The operator uses Helm to create the necessary resources and then deploy the operator in a Kubernetes cluster. This document describes how to install, upgrade, and uninstall the operator.
You can find the operator image in GitHub Container Registry.
Use the helm install
command to install the operator Helm chart. As part of this, you must specify a “release” name for the operator.
You can override default configuration values in the chart by doing one of the following:
--value
option on the Helm command line.--set
option.You supply the –-namespace
argument from the helm install
command line to specify the namespace in which the operator will be installed. If not specified, then it defaults to default
. If the namespace does not already exist, then Helm will automatically create it (and create a default service account in the new namespace), but will not remove it when the release is uninstalled. If the namespace already exists, then Helm will use it. These are standard Helm behaviors.
Similarly, you may override the default serviceAccount
configuration value to specify a service account in the operator’s namespace, the operator will use. If not specified, then it defaults to default
(for example, the namespace’s default service account). If you want to use a different service account, then you must create the operator’s namespace and the service account before installing the operator Helm chart.
For example, using Helm 3.x:
$ kubectl create namespace weblogic-operator-namespace
$ helm install weblogic-operator kubernetes/charts/weblogic-operator \
--namespace weblogic-operator-namespace \
--values custom-values.yaml --wait
Or:
$ helm install weblogic-operator kubernetes/charts/weblogic-operator \
--namespace weblogic-operator-namespace \
--set "javaLoggingLevel=FINE" --wait
This creates a Helm release, named weblogic-operator
in the weblogic-operator-namespace
namespace, and configures a deployment and supporting resources for the operator.
You can verify the operator installation by examining the output from the helm install
command.
For more information on specifying the registry credentials when the operator image is stored in a private registry, see Operator image pull secret.
Add this repository to the Helm installation:
$ helm repo add weblogic-operator https://oracle.github.io/weblogic-kubernetes-operator/charts --force-update
Verify that the repository was added correctly:
$ helm repo list
NAME URL
weblogic-operator https://oracle.github.io/weblogic-kubernetes-operator/charts
Install the operator from the repository:
$ helm install weblogic-operator weblogic-operator/weblogic-operator
Because operator 3.0.0 introduces non-backward compatible changes, you cannot use helm upgrade
to upgrade
a 2.6.0 operator to a 3.x operator. Instead, you must delete the 2.6.0 operator and then install the
3.x operator.
The deletion of the 2.6.0 operator will not affect the Domain CustomResourceDefinition (CRD) and will not stop any WebLogic Server instances already running.
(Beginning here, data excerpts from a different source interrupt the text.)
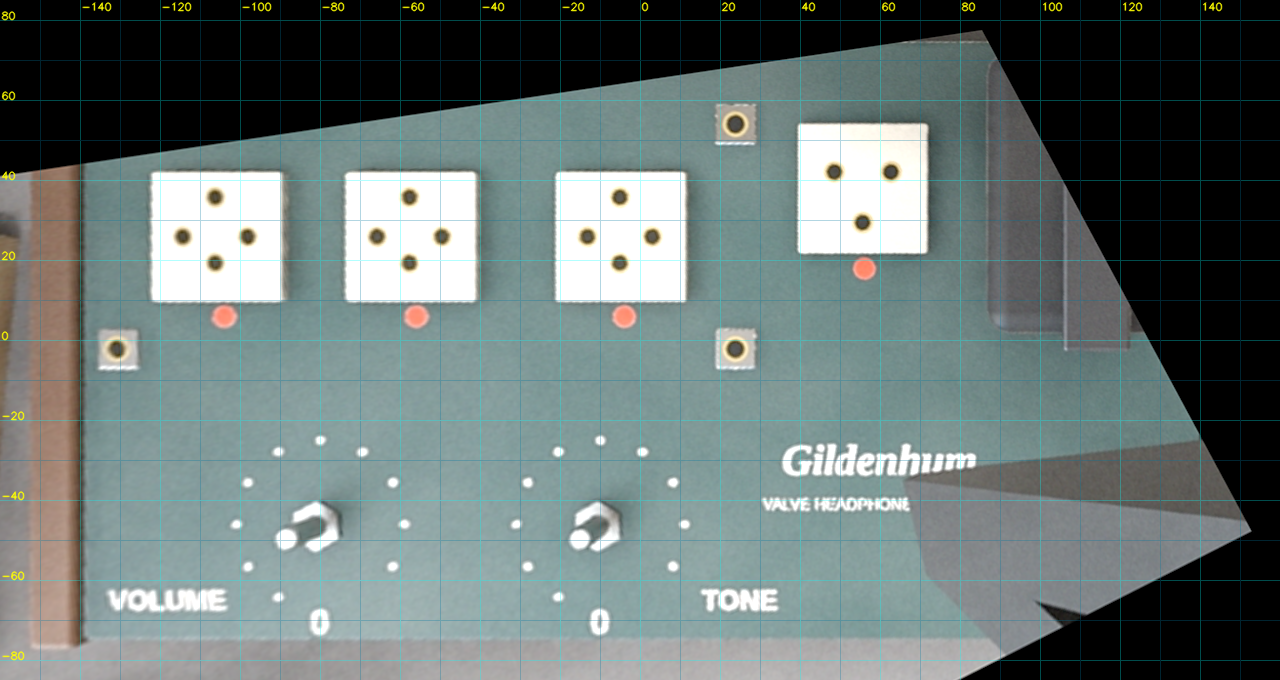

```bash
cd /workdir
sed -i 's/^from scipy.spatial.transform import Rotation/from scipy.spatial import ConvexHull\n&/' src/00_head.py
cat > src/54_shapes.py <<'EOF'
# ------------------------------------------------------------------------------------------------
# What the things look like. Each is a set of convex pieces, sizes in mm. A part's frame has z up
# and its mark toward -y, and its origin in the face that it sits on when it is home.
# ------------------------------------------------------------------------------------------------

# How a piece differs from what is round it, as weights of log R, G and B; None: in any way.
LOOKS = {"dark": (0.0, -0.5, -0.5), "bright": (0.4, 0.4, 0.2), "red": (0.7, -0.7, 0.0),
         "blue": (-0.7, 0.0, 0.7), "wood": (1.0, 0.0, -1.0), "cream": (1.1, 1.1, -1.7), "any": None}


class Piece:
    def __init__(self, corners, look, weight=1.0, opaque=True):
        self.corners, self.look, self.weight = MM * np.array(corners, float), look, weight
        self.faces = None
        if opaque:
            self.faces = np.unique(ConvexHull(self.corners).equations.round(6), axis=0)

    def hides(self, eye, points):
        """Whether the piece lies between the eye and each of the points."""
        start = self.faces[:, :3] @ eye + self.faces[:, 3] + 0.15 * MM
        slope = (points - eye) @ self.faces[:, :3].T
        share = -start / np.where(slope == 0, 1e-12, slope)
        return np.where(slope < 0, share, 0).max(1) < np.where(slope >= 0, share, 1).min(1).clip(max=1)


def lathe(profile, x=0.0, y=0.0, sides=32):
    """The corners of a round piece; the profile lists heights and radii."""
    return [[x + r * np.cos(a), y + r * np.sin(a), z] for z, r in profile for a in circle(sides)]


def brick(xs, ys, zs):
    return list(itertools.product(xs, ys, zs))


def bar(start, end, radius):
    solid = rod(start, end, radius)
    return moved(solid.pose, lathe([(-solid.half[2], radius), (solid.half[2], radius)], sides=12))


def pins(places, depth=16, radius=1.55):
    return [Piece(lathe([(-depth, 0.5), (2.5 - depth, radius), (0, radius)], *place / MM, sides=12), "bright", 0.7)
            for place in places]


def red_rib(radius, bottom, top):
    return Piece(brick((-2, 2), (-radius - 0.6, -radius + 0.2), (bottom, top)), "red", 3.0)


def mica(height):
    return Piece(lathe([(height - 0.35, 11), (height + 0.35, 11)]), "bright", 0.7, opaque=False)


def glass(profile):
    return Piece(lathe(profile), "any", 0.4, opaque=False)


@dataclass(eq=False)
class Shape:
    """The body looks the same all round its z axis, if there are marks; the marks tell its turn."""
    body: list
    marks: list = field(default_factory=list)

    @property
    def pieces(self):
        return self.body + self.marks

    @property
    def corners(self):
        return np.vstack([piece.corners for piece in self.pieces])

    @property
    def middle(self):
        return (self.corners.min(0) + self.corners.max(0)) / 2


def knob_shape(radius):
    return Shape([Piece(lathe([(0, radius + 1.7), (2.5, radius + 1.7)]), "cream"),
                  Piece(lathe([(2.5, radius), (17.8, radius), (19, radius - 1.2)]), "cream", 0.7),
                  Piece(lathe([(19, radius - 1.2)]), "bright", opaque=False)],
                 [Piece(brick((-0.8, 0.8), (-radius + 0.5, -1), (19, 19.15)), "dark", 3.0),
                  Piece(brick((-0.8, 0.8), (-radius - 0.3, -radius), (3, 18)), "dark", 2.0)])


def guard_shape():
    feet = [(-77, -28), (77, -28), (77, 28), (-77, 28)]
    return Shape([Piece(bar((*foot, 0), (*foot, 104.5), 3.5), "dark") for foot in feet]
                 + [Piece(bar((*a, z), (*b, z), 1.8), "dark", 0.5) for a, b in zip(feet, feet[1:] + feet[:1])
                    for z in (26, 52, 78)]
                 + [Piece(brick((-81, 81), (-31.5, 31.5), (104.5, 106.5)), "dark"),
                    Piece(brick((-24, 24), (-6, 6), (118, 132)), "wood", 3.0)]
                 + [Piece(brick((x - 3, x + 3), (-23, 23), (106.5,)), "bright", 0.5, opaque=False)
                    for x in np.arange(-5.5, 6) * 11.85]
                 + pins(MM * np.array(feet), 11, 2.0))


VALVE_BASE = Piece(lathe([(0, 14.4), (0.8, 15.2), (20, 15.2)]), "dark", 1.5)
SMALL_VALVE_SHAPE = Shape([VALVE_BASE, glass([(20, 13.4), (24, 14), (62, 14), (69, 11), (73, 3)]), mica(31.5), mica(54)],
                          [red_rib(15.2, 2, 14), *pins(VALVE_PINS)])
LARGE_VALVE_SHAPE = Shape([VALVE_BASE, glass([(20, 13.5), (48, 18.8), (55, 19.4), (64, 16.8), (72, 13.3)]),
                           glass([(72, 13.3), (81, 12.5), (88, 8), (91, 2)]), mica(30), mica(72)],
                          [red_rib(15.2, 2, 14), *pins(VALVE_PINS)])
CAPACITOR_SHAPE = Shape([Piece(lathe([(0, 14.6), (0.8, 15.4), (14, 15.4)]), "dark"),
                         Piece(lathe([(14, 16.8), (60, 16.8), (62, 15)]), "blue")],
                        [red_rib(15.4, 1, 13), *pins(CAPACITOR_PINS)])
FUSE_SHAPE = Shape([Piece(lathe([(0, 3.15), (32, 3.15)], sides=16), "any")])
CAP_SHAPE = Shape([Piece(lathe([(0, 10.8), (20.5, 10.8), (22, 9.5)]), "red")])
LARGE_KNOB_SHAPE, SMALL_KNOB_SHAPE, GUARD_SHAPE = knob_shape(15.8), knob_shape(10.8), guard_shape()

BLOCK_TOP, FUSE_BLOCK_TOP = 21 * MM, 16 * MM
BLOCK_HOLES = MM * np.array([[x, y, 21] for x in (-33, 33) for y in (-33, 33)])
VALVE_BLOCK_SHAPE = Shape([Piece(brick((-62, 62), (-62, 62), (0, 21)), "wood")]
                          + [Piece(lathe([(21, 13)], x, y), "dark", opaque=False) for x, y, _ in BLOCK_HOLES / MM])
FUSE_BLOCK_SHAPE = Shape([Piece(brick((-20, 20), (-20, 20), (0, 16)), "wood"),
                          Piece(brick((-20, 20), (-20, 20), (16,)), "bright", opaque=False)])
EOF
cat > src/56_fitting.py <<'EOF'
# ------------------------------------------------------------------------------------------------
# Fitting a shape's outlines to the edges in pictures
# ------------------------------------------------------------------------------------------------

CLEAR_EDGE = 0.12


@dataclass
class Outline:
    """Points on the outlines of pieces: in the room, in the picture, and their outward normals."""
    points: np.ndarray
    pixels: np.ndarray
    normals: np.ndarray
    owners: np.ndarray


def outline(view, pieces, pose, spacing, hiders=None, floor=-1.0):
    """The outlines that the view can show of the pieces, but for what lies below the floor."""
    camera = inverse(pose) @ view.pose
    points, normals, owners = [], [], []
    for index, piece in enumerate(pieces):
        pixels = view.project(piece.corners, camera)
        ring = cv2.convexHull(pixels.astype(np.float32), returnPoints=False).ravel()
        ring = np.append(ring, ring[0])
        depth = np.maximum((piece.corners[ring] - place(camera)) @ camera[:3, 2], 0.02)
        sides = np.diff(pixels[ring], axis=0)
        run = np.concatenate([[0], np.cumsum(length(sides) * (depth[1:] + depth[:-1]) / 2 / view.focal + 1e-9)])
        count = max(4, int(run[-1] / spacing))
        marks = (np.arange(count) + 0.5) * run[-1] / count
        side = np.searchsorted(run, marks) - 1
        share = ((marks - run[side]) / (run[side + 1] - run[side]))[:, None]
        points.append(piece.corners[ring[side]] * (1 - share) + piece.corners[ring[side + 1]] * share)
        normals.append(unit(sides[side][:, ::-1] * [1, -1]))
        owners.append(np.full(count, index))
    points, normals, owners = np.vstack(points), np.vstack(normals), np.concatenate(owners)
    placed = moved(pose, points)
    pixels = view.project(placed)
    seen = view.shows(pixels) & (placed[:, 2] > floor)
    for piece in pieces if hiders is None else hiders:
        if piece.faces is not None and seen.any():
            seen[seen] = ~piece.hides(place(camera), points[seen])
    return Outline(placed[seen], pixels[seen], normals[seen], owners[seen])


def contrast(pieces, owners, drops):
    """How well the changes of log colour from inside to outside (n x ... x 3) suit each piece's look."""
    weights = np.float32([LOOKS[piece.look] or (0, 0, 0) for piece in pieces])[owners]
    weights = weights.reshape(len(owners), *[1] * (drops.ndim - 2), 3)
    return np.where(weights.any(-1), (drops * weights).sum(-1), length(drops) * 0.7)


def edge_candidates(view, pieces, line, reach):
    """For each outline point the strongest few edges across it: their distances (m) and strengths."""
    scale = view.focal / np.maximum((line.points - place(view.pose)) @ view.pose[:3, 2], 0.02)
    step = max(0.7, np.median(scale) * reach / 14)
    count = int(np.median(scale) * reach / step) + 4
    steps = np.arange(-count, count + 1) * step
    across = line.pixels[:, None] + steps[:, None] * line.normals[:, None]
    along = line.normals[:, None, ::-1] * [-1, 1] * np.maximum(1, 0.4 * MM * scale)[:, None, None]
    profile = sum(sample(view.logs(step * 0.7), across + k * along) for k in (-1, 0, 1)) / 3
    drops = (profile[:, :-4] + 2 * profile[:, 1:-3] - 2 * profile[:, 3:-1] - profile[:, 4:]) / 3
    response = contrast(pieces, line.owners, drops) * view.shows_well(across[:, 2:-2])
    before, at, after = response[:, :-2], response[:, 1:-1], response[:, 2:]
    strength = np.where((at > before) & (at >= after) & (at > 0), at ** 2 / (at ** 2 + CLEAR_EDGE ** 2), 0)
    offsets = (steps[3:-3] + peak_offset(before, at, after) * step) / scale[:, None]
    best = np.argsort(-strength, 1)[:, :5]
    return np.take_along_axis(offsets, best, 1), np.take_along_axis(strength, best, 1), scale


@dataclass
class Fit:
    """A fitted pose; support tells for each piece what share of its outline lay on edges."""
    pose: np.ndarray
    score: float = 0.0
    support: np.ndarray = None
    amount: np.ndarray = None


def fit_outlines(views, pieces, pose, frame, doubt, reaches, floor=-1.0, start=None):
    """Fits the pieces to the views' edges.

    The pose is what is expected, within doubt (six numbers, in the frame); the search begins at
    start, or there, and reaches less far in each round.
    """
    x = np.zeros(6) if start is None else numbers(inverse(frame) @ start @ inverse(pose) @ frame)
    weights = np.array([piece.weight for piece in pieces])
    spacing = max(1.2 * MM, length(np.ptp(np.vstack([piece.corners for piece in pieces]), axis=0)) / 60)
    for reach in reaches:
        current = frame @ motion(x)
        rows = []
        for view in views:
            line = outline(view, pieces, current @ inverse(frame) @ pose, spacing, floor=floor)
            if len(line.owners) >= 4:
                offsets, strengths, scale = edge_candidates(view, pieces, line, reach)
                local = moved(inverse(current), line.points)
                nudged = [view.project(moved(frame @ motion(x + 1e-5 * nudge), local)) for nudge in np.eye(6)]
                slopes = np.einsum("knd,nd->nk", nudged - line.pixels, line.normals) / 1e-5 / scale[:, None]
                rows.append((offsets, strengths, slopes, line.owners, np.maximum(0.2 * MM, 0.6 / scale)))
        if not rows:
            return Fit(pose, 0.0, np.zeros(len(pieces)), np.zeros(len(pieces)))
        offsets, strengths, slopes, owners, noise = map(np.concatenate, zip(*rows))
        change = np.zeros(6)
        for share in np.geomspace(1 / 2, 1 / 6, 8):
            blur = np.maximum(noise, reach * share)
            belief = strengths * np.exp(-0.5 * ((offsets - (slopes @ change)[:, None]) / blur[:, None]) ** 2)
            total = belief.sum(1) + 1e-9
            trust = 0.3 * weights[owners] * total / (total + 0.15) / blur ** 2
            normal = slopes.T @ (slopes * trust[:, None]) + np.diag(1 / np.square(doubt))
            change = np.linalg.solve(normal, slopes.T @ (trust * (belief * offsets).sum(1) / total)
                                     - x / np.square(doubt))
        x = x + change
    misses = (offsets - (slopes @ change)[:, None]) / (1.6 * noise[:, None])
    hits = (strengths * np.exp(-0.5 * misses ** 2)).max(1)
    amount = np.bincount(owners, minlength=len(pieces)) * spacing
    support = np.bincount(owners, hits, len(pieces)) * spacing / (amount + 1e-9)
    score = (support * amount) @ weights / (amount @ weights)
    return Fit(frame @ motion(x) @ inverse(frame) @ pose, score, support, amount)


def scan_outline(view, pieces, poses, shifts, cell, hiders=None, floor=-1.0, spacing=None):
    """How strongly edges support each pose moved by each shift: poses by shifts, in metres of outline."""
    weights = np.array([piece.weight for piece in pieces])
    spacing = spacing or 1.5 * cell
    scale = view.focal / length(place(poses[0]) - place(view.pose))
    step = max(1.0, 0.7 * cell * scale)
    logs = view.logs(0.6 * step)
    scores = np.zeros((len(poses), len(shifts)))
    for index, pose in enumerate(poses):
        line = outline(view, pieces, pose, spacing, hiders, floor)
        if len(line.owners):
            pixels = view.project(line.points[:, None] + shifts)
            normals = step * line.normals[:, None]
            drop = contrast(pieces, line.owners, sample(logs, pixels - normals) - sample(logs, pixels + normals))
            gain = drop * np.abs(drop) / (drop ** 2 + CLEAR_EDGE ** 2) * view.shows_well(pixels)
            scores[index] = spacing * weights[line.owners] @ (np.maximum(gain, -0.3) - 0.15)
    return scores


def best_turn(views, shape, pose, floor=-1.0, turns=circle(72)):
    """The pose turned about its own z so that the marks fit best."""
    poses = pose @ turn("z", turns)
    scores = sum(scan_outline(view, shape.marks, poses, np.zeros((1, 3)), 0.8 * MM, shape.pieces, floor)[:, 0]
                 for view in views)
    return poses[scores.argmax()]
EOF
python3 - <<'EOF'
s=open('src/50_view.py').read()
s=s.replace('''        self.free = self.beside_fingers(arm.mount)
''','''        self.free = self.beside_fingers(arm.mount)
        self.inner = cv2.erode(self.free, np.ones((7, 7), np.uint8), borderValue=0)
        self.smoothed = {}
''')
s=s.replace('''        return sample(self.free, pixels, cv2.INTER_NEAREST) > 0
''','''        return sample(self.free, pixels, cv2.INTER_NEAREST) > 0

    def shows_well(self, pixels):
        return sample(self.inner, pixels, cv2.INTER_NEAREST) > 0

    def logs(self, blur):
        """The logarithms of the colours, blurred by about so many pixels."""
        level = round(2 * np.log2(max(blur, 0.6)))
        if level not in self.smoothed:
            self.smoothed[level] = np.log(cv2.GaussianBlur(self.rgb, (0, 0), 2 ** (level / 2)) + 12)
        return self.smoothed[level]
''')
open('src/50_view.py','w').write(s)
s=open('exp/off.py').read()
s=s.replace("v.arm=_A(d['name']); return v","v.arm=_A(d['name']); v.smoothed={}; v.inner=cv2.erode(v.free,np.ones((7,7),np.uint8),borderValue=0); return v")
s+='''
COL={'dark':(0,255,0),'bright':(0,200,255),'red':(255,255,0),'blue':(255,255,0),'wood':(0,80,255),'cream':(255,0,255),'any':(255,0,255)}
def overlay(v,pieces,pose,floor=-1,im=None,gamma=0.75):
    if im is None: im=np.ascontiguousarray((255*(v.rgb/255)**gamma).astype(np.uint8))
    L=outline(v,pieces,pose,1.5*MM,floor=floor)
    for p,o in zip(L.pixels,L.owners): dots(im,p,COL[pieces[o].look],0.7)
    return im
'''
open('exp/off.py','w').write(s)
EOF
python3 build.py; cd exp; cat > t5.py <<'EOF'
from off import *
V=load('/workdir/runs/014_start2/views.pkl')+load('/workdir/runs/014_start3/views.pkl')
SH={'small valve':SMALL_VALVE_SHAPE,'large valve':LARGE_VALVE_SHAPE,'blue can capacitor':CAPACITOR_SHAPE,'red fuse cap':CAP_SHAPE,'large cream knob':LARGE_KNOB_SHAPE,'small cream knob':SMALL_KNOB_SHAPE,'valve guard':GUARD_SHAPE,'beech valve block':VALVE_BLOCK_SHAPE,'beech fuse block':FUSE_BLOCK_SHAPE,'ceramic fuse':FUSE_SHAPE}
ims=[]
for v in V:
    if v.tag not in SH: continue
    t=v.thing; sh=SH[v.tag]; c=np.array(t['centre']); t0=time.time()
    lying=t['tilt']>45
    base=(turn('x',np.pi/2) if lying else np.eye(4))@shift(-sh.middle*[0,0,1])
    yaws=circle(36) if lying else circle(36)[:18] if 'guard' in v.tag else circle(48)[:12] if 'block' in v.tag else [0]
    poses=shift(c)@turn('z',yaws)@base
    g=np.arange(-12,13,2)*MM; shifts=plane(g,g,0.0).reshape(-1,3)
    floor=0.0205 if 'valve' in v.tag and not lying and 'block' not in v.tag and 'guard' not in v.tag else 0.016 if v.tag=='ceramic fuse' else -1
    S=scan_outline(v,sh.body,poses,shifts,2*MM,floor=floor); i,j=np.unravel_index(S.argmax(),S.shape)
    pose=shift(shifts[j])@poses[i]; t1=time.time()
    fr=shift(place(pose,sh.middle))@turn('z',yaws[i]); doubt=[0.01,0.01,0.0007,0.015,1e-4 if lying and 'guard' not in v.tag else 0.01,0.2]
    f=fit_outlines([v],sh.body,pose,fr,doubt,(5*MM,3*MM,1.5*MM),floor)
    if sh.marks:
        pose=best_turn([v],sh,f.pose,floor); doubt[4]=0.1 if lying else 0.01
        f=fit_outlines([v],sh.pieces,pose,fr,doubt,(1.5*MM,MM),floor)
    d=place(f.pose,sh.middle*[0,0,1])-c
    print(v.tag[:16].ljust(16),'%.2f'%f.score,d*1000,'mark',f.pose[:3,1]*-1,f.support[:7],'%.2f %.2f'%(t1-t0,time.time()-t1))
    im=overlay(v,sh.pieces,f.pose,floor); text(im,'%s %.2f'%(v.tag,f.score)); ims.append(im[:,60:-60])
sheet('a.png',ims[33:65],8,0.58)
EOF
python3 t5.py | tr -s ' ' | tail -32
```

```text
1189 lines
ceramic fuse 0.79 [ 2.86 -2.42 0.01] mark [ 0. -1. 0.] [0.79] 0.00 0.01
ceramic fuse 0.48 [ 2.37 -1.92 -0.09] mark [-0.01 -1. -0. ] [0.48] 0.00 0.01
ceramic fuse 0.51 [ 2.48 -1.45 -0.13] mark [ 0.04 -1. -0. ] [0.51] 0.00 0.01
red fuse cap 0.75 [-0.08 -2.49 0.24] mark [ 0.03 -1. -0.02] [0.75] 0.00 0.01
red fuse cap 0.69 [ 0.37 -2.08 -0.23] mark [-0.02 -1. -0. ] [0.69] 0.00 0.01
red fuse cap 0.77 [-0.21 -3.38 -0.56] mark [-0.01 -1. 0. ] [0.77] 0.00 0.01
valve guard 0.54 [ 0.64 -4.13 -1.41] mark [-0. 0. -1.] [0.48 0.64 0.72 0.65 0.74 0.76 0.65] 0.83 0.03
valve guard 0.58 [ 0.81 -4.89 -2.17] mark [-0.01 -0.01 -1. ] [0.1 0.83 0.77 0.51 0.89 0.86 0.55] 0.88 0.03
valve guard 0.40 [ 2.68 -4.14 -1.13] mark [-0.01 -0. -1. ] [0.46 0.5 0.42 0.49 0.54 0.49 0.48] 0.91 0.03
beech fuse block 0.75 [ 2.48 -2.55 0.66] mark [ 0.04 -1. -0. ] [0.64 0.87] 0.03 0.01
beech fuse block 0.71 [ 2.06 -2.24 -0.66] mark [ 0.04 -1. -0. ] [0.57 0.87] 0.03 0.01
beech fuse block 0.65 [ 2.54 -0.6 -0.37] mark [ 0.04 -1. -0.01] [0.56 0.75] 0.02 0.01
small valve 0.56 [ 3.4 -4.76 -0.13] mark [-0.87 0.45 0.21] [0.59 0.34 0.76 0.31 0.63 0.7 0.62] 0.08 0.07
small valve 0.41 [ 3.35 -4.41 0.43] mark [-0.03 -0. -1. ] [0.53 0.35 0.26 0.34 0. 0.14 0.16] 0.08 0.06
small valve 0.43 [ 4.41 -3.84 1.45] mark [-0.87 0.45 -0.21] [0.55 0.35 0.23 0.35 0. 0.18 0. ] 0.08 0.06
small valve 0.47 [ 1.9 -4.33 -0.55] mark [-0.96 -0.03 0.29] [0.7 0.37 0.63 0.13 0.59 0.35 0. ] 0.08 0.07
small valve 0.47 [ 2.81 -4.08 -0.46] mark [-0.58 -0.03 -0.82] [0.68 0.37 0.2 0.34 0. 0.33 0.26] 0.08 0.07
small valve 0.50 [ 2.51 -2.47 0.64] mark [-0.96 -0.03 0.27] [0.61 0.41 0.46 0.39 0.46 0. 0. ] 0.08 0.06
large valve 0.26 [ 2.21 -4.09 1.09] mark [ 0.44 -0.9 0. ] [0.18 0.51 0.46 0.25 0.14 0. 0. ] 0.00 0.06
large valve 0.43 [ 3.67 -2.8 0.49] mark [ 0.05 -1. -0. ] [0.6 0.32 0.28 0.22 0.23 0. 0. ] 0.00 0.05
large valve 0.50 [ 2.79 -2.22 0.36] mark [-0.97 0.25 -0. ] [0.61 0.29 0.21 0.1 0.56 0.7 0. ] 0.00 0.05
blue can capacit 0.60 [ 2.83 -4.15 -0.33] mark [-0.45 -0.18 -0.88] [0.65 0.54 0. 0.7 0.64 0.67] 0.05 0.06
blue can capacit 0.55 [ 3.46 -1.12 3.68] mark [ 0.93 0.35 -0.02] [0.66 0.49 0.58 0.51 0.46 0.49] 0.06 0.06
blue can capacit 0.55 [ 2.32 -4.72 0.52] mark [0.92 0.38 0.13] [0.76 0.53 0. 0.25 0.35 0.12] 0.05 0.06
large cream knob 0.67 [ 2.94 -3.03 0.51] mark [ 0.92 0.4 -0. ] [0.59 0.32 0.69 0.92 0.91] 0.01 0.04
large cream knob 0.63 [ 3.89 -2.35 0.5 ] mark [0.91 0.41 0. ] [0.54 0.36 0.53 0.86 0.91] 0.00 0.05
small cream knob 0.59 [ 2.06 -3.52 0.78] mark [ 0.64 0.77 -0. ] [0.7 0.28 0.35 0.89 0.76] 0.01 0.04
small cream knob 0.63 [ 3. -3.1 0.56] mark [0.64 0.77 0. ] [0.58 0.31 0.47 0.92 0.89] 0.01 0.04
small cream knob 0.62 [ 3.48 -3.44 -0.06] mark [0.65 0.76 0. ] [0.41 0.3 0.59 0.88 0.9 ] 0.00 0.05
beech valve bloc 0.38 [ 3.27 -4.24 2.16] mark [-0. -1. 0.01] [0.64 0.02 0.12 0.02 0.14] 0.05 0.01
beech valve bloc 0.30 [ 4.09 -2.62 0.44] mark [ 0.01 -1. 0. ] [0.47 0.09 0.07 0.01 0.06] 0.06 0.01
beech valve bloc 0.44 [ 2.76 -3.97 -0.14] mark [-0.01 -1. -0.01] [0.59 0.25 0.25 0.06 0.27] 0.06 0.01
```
When the 3.x operator is installed, it will automatically roll any running WebLogic Server instances created by the 2.6.0 operator. This rolling restart will preserve WebLogic cluster availability guarantees (for clustered members only) similarly to any other rolling restart.
To delete the 2.6.0 operator:
$ helm delete weblogic-operator -n weblogic-operator-namespace
Then install the 3.x operator using the installation instructions above.
The following instructions will be applicable to upgrade operators within the 3.x release family as additional versions are released.
To upgrade the operator, use the helm upgrade
command. Make sure that the
weblogic-kubernetes-operator
repository on your local machine is at the
operator release to which you are upgrading. When upgrading the operator,
the helm upgrade
command requires that you supply a new Helm chart and image. For example:
$ helm upgrade \
--reuse-values \
--set image=ghcr.io/oracle/weblogic-kubernetes-operator:3.2.5 \
--namespace weblogic-operator-namespace \
--wait \
weblogic-operator \
kubernetes/charts/weblogic-operator
The helm uninstall
command is used to remove an operator release and its associated resources from the Kubernetes cluster. The release name used with the helm uninstall
command is the same release name used with the helm install
command (see Install the Helm chart). For example:
$ helm uninstall weblogic-operator -n weblogic-operator-namespace
If the operator’s namespace did not exist before the Helm chart was installed, then Helm will create it, however, helm uninstall
will not remove it.
After removing the operator deployment, you should also remove the Domain custom resource definition (CRD):
$ kubectl delete customresourcedefinition domains.weblogic.oracle
Note that the Domain custom resource definition is shared. Do not delete the CRD if there are other operators in the same cluster.